The church shuddered.
A support beam split behind Casshorn.
Cuts on Declan’s face bled. She saw a line of red swell across his back.
Casshorn’s face shook with strain. His magic gained a foot. And another. They were too evenly matched, and Declan was tired. If only she’d kept him from that dock . . .
Streaks of silver poured from Casshorn’s eyes. He snarled. His magic gained another foot. If Declan’s flash collapsed, all of them would be wiped out.
Rose stood, untouched, unhurt, in the middle of chaos, listening to the sounds of the church breaking around them and hounds dying under William’s knife, and realized that she would have to watch Declan die. His death would begin the chain reaction. One by one everyone she knew would die as well, and the Edge itself would follow. She couldn’t let it happen.
Rose gathered her power. She had to reach deep, very deep, and drag it out, as if pulling her heart out of her chest. She focused it all into a single point, condensing her magic so tight, she shook with the strain of trying to contain it.
The dark magic advanced. Blood dripped from Declan’s leather.

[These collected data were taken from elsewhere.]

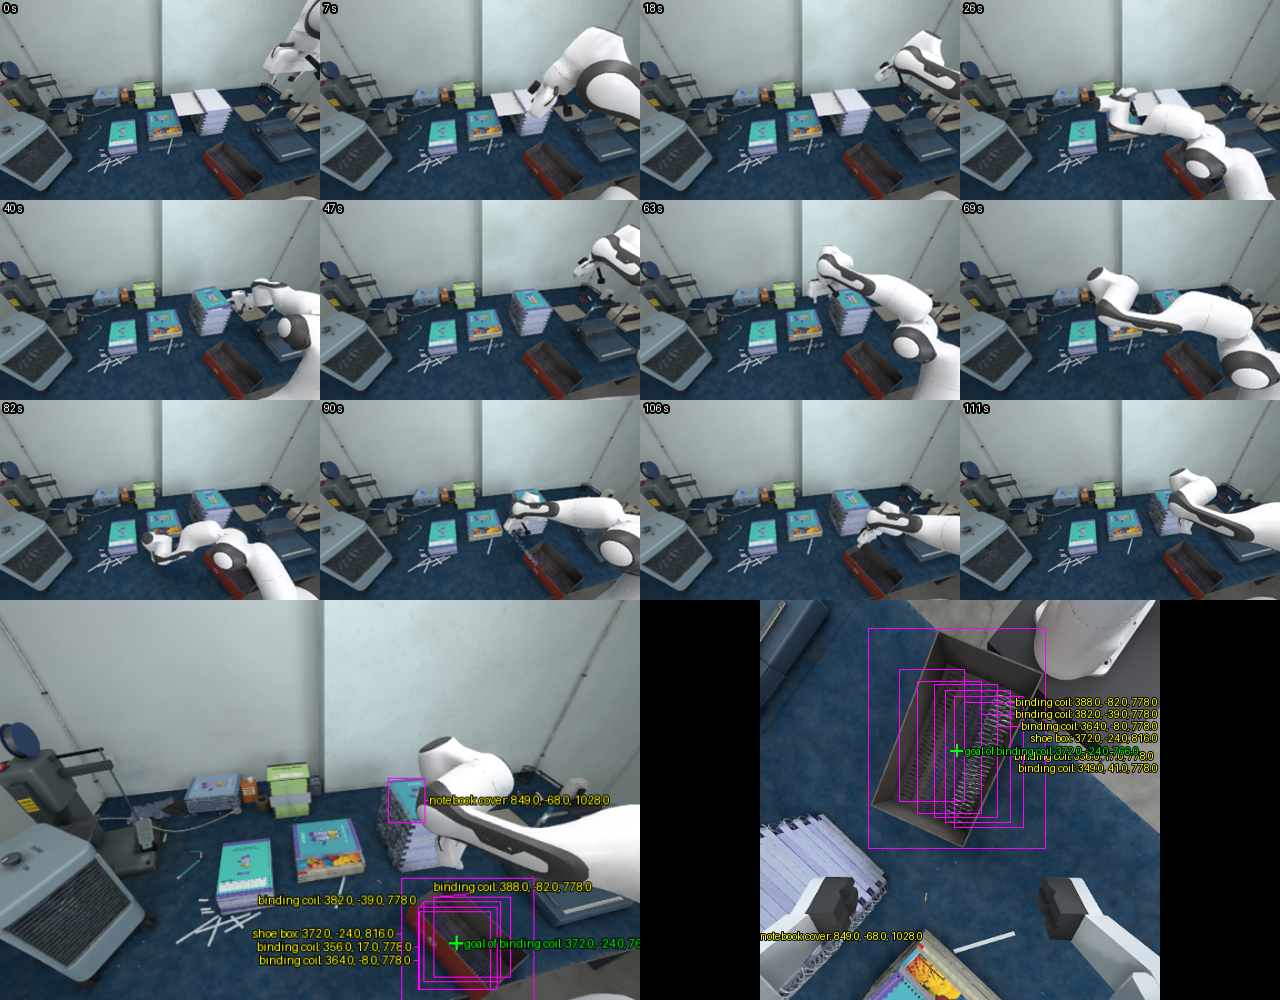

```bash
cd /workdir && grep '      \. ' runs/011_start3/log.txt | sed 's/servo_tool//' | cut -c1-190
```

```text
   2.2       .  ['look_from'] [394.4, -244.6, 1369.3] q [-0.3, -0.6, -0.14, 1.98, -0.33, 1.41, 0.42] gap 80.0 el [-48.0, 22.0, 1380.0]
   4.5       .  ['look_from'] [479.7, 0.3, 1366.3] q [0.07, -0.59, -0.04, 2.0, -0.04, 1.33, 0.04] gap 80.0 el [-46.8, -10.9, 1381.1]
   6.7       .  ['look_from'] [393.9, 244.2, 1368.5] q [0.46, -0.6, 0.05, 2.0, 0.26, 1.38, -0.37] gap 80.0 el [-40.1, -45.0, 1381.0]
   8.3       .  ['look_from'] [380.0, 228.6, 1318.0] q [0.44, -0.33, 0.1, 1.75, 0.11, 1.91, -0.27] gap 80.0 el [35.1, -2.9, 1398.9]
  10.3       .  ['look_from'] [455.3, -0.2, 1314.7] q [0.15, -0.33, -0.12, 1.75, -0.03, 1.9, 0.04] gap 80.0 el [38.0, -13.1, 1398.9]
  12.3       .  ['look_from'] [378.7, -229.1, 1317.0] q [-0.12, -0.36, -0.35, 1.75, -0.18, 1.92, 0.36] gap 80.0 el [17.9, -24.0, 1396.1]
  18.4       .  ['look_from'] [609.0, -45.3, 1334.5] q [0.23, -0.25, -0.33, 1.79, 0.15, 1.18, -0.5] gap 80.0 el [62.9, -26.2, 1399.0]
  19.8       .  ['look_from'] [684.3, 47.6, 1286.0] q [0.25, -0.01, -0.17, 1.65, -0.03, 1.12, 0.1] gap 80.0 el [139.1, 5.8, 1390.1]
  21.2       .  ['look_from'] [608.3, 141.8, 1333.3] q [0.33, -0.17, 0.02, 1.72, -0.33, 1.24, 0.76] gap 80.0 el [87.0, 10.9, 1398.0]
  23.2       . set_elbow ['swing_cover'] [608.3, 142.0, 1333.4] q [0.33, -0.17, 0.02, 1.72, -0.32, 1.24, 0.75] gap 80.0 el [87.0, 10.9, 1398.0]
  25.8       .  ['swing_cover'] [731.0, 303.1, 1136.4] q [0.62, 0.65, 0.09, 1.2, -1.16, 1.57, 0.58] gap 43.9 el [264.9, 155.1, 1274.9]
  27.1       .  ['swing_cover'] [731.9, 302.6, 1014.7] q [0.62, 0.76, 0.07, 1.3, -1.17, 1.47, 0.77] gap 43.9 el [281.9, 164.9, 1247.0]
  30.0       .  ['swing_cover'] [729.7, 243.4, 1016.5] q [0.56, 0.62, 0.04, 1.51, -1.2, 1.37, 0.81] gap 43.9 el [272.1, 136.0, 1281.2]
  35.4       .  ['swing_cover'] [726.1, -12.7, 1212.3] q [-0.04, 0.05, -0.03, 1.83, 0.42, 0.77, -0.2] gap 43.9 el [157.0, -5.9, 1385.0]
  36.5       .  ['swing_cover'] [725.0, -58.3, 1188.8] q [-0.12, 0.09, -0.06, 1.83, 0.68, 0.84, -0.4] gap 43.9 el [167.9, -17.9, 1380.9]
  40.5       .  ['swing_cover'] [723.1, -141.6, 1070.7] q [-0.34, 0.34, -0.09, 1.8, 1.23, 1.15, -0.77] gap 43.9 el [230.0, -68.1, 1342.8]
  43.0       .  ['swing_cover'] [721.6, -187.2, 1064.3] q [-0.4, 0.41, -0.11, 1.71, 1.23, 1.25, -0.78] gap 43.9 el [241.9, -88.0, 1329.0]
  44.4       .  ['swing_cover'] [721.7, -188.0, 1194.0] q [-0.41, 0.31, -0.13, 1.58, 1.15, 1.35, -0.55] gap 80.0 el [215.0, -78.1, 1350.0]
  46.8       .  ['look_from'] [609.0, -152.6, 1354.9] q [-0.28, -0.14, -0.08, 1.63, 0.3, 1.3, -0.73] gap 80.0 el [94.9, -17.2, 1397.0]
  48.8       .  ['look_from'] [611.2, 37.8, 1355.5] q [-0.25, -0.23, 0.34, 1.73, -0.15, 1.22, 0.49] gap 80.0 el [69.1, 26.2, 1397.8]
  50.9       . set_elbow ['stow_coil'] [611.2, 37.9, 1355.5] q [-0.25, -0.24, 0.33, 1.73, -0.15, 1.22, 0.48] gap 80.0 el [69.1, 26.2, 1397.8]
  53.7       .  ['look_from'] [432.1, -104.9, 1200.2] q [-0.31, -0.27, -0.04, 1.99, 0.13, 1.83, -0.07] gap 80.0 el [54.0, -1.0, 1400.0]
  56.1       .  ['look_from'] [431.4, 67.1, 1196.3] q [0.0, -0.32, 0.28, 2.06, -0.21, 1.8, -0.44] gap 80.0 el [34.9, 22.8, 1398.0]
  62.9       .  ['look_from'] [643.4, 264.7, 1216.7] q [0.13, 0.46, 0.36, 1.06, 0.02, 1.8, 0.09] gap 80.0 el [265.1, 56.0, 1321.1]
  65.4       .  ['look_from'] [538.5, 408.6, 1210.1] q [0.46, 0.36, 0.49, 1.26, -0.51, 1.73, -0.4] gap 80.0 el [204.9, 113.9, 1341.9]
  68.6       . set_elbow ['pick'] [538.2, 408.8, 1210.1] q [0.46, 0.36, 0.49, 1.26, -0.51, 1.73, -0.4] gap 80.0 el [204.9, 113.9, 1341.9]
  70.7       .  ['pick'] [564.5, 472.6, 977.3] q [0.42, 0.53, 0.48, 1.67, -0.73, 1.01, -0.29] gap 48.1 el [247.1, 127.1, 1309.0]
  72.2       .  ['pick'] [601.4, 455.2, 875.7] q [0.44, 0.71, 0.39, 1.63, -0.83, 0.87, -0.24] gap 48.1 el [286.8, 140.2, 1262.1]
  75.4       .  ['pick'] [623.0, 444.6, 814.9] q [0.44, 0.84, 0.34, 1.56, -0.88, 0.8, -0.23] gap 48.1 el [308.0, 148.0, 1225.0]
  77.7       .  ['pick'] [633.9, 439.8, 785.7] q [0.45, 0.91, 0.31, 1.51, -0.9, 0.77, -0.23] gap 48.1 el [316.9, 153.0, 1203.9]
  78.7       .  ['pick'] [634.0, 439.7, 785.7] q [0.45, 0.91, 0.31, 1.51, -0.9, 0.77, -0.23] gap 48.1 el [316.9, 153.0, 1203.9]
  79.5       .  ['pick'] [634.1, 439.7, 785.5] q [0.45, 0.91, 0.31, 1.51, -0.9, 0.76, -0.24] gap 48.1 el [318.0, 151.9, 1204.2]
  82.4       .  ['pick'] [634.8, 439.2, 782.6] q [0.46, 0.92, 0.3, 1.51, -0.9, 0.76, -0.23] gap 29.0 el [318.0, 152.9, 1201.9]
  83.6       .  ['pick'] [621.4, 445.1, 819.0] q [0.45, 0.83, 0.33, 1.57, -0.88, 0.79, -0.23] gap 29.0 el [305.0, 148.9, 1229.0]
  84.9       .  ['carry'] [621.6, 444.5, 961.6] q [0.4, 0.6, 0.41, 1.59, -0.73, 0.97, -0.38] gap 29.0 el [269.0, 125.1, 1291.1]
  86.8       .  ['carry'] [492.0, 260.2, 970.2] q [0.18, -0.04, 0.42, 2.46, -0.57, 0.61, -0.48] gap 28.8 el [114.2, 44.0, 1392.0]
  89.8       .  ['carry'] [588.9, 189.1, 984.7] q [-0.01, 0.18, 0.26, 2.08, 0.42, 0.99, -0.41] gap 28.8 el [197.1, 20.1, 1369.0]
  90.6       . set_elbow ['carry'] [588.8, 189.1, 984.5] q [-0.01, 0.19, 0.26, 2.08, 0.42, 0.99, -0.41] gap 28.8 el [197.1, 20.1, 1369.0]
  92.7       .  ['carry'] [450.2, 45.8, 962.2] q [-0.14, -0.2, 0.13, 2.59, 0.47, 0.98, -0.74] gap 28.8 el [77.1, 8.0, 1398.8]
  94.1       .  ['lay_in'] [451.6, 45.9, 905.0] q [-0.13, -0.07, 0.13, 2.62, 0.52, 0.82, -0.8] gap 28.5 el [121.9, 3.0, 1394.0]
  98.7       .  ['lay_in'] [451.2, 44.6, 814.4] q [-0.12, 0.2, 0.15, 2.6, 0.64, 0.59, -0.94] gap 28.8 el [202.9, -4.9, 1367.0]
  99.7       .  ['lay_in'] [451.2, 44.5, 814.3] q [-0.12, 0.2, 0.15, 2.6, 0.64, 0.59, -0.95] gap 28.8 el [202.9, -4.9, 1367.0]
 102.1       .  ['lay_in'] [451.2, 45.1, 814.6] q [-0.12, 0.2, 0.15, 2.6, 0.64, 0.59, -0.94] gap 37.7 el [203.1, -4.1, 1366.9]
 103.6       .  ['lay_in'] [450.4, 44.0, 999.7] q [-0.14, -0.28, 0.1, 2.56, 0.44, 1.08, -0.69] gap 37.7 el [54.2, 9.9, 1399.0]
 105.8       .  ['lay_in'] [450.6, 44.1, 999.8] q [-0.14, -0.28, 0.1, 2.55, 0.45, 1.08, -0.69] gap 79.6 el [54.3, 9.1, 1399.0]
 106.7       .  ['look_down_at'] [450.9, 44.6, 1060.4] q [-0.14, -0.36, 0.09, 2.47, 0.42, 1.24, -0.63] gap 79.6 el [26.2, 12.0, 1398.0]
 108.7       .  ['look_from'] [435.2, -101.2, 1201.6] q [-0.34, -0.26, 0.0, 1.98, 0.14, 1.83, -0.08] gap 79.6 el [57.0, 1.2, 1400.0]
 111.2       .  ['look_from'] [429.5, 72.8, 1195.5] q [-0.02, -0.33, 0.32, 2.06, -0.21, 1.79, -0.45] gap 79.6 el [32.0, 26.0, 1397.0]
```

She wished she could have said good-bye to the boys. She wished she had told them how much she loved them and not to worry and to listen to Grandma. She wished she and Declan had just a little more time.
Rose took a deep breath. It hurt so much she shut her eyes. Then she opened them and let her magic go. She held nothing back. Everything that she was, everything that made her alive, she gave all of it, so Declan and the boys would live. She would have given more, if she could have.
It tore from her in a blinding beam of light, straight as a needle. The beam pierced Declan’s flash and the darkness beyond it. She saw Casshorn’s face, a horrified mask, eyes wide open, mouth dropping downward in slack bewilderment and terror. She heard Declan scream.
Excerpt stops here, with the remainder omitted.